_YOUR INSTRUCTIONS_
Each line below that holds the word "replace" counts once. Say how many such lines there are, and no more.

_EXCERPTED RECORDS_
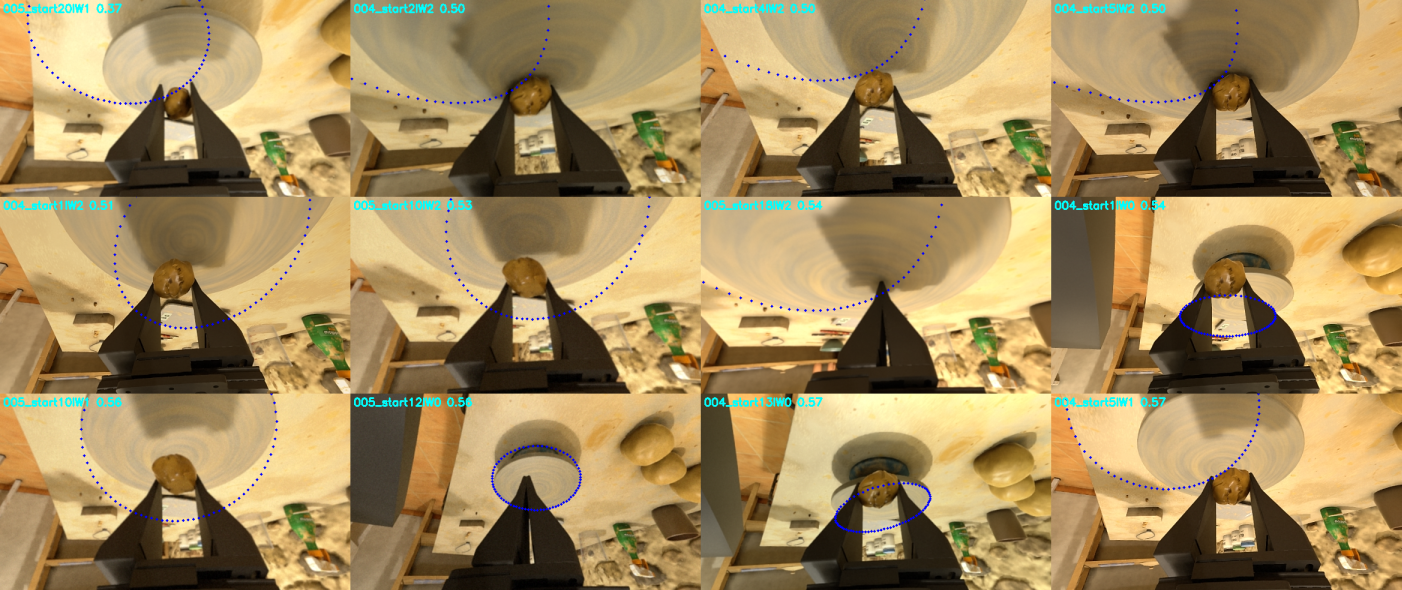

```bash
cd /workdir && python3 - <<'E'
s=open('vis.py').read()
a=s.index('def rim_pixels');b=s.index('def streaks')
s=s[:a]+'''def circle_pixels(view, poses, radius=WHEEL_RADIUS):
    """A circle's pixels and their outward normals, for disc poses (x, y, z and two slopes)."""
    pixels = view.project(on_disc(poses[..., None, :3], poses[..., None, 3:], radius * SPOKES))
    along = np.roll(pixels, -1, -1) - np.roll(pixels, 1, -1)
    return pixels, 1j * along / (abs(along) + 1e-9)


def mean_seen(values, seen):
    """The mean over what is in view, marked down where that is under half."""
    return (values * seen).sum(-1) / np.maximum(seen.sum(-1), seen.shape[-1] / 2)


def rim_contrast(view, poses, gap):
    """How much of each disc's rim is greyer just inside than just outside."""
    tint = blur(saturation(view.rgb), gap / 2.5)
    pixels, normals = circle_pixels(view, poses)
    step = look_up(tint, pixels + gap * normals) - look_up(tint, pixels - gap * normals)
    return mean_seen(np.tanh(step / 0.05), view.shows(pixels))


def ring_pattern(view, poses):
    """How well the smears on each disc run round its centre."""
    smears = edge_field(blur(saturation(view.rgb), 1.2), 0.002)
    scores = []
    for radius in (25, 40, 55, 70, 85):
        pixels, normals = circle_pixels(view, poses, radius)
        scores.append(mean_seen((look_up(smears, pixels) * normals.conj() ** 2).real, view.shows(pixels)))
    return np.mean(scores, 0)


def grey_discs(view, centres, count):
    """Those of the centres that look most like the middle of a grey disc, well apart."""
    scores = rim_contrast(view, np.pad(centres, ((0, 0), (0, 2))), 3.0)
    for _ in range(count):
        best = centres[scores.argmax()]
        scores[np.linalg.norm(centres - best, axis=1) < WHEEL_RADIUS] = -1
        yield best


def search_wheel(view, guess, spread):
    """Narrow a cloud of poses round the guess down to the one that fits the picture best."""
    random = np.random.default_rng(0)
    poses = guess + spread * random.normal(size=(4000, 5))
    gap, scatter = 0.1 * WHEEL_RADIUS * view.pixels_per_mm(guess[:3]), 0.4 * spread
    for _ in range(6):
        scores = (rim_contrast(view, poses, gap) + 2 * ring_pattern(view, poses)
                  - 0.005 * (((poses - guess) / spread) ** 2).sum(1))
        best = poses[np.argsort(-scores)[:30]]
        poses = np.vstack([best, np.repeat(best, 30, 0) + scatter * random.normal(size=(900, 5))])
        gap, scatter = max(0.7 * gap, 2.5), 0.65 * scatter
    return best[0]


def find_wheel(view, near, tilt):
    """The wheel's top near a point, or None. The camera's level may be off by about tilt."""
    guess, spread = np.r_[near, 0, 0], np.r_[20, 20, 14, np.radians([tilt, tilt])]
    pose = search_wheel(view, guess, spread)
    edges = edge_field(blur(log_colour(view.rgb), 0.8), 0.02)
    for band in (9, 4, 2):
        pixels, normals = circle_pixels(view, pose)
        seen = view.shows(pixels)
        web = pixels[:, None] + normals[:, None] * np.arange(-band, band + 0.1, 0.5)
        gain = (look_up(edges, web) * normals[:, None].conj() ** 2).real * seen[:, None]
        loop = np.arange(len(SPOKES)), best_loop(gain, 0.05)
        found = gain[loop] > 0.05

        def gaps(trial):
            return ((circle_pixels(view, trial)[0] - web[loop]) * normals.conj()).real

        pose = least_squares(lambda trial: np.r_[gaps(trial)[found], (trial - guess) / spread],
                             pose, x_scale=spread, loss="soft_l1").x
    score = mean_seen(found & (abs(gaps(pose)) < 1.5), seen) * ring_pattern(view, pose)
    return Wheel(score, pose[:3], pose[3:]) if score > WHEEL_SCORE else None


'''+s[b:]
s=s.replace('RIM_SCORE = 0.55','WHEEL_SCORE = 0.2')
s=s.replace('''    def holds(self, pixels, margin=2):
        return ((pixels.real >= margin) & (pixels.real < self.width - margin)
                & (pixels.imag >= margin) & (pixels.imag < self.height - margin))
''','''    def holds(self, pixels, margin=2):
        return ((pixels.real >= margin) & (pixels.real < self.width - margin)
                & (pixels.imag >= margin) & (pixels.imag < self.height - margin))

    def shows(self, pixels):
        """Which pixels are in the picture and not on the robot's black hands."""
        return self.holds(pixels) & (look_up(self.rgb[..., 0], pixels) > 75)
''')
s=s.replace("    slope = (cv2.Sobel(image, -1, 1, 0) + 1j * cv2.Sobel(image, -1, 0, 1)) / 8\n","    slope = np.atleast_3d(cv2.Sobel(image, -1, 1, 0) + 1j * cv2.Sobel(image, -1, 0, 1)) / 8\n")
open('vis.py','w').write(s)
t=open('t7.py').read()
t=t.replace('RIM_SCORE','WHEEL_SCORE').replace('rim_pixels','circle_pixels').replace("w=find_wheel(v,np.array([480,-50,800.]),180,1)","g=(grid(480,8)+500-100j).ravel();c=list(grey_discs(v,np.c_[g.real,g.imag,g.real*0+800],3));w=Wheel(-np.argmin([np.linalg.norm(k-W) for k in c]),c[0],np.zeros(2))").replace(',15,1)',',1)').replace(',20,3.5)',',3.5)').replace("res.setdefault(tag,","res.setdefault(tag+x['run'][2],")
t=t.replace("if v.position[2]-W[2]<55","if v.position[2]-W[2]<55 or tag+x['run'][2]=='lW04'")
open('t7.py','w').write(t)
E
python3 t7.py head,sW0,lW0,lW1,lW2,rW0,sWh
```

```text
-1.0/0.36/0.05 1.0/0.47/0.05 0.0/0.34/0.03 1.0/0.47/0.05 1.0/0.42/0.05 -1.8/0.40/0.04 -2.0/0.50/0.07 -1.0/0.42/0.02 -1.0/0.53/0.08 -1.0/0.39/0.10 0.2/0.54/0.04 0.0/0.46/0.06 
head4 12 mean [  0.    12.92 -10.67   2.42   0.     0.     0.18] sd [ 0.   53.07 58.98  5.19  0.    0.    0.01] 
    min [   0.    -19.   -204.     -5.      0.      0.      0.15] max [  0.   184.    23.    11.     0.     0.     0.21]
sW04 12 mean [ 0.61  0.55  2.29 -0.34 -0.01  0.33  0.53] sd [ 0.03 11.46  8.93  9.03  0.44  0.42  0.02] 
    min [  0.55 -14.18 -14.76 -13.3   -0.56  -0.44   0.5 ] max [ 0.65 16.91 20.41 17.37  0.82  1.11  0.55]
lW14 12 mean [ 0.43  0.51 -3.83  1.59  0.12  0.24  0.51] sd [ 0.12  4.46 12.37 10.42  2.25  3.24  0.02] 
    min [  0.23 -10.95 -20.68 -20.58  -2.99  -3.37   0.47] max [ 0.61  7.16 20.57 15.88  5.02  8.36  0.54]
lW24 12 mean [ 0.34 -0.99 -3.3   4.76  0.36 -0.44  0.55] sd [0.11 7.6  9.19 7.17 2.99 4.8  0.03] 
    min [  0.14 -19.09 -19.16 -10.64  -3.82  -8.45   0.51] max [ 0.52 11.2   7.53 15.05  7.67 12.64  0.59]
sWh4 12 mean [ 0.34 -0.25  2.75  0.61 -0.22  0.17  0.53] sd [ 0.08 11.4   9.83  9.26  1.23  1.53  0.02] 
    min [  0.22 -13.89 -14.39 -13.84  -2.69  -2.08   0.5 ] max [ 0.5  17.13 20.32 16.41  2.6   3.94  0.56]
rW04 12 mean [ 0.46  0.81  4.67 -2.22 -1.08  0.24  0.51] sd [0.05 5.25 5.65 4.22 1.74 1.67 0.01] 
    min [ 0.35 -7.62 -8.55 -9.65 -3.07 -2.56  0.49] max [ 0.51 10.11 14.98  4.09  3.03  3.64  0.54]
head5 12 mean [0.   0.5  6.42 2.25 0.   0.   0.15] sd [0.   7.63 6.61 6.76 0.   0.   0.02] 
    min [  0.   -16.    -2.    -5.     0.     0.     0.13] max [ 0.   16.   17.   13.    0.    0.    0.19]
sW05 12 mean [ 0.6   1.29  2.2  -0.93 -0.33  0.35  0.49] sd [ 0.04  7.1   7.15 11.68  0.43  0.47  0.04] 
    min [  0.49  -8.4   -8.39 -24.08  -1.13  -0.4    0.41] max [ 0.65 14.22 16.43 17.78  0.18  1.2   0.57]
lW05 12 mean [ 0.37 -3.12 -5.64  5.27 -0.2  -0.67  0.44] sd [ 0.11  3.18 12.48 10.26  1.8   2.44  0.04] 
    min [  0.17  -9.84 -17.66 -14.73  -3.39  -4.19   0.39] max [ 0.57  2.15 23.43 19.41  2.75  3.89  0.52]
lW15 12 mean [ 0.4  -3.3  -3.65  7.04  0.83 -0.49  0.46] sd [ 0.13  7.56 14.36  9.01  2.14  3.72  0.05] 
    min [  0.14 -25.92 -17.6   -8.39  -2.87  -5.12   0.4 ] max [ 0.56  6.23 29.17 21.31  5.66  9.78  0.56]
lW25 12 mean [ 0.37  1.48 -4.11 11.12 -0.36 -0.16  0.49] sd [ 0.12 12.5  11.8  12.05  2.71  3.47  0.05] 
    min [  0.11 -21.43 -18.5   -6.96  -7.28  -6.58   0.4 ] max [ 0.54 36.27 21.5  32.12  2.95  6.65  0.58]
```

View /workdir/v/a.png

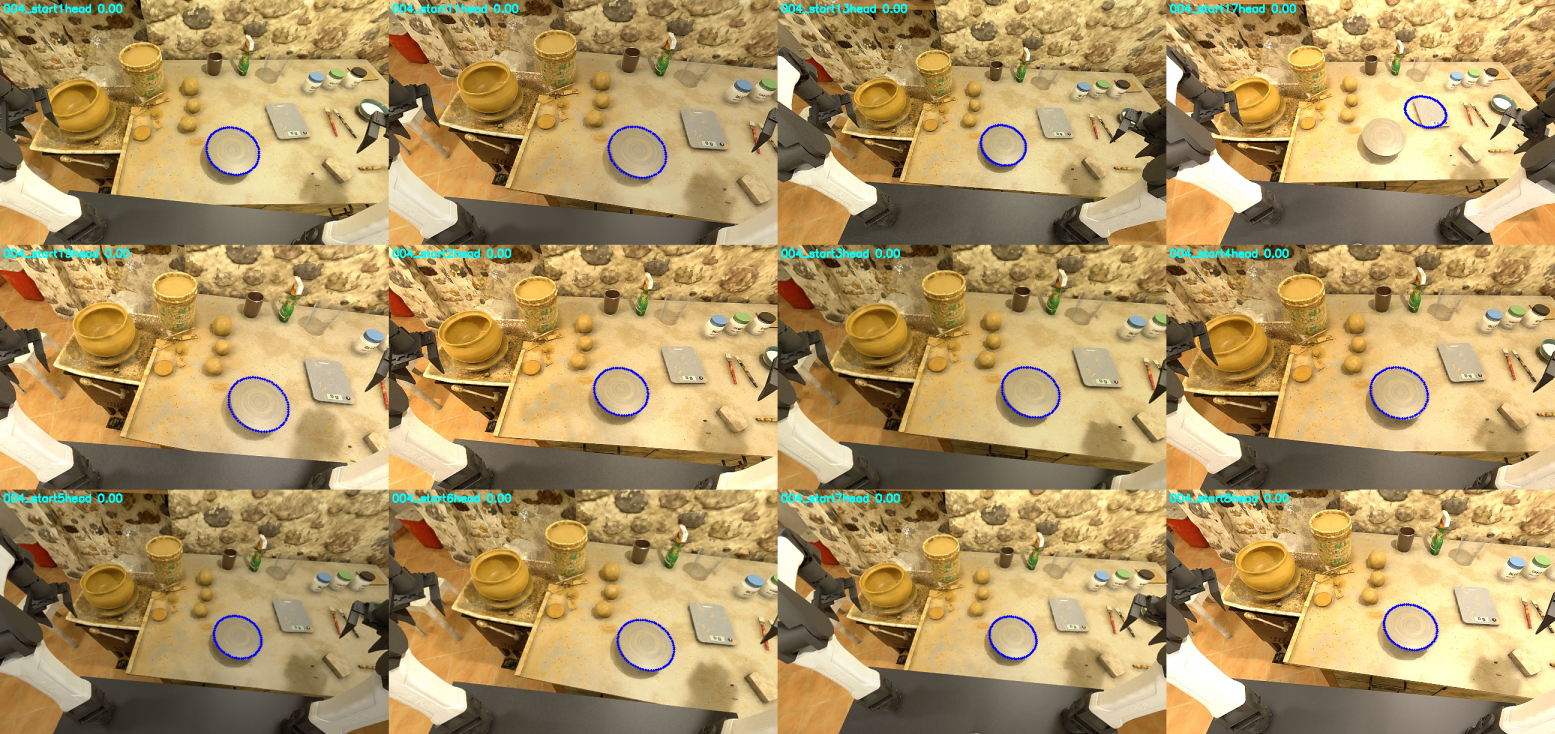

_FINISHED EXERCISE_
5